Tattooist files suit against beauty academy, student
Post Independent Staff
A comment at a local hairstyling salon brought a tattoo parlor owner into court recently to defend her good name.
Shelley Fishbein, owner of Hole in the Wall Tattoos and Piercings, located at 710 Grand Ave. in Glenwood Springs, brought suit against the Glenwood Beauty Academy and one of its students, Erin Thistle.
Students at the academy offer cut-rate services such as hair cutting and permanents while learning on the job.

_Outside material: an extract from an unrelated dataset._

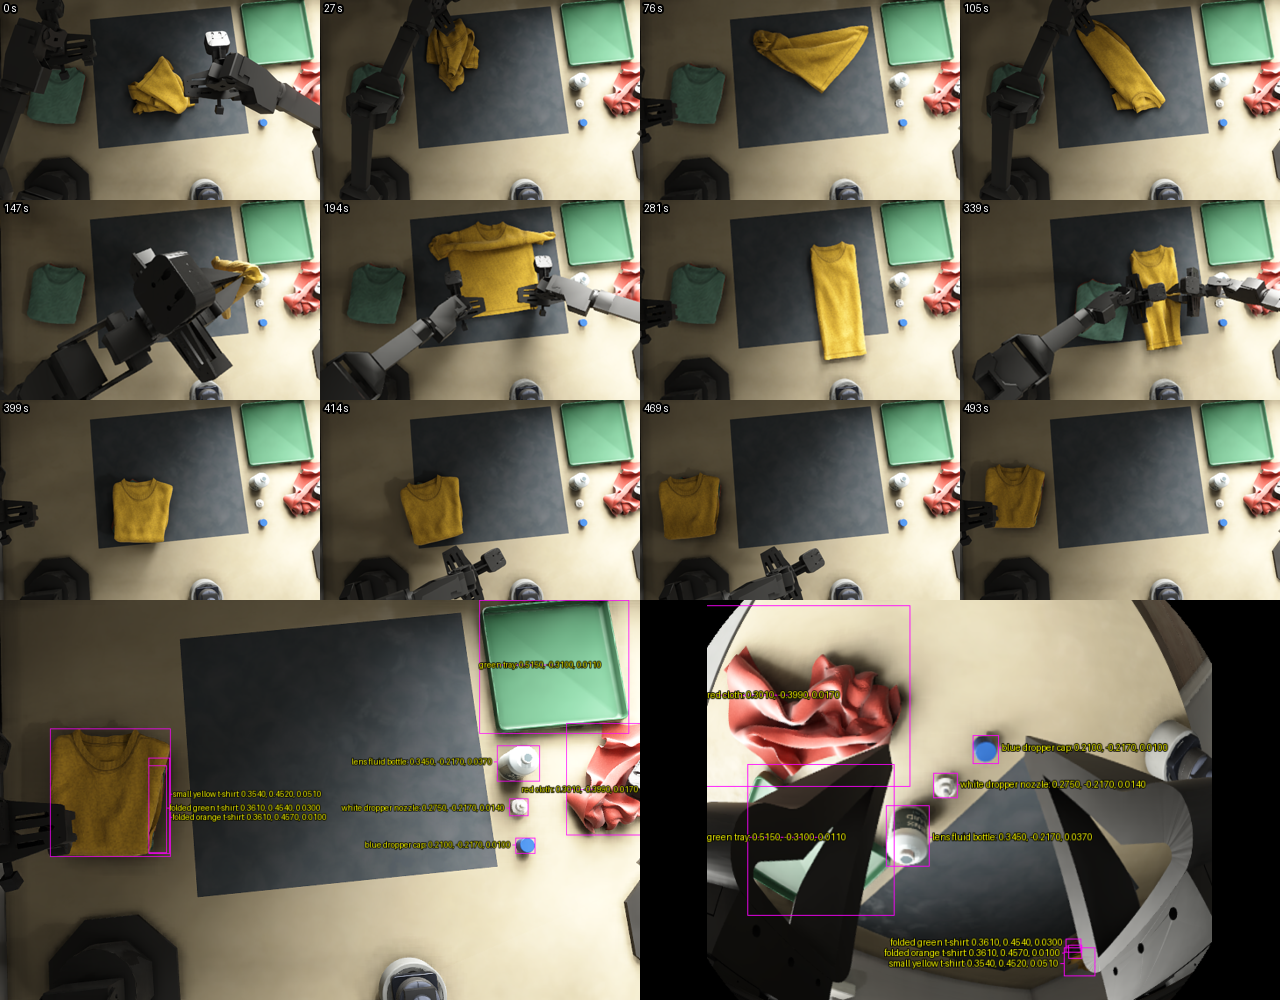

In January, Renee Foster was at the Beauty Academy getting a perm and spoke to Thistle about going to Hole in the Wall for piercings for her and her daughters. Thistle “advised (Renee Foster) not to go to the Hole in The Wall because it had infected customers with the deadly Hepatitis C virus and was about to be shut down by health officials,” Fishbein’s attorney Ted Hess said in an e-mail.
Although Foster did not keep the appointment, she did turn up in court as a witness for Fishbein.
When Foster canceled, Fishbein said she called Glenwood Beauty Academy. The owners of the Beauty Academy denied hearing the rumor.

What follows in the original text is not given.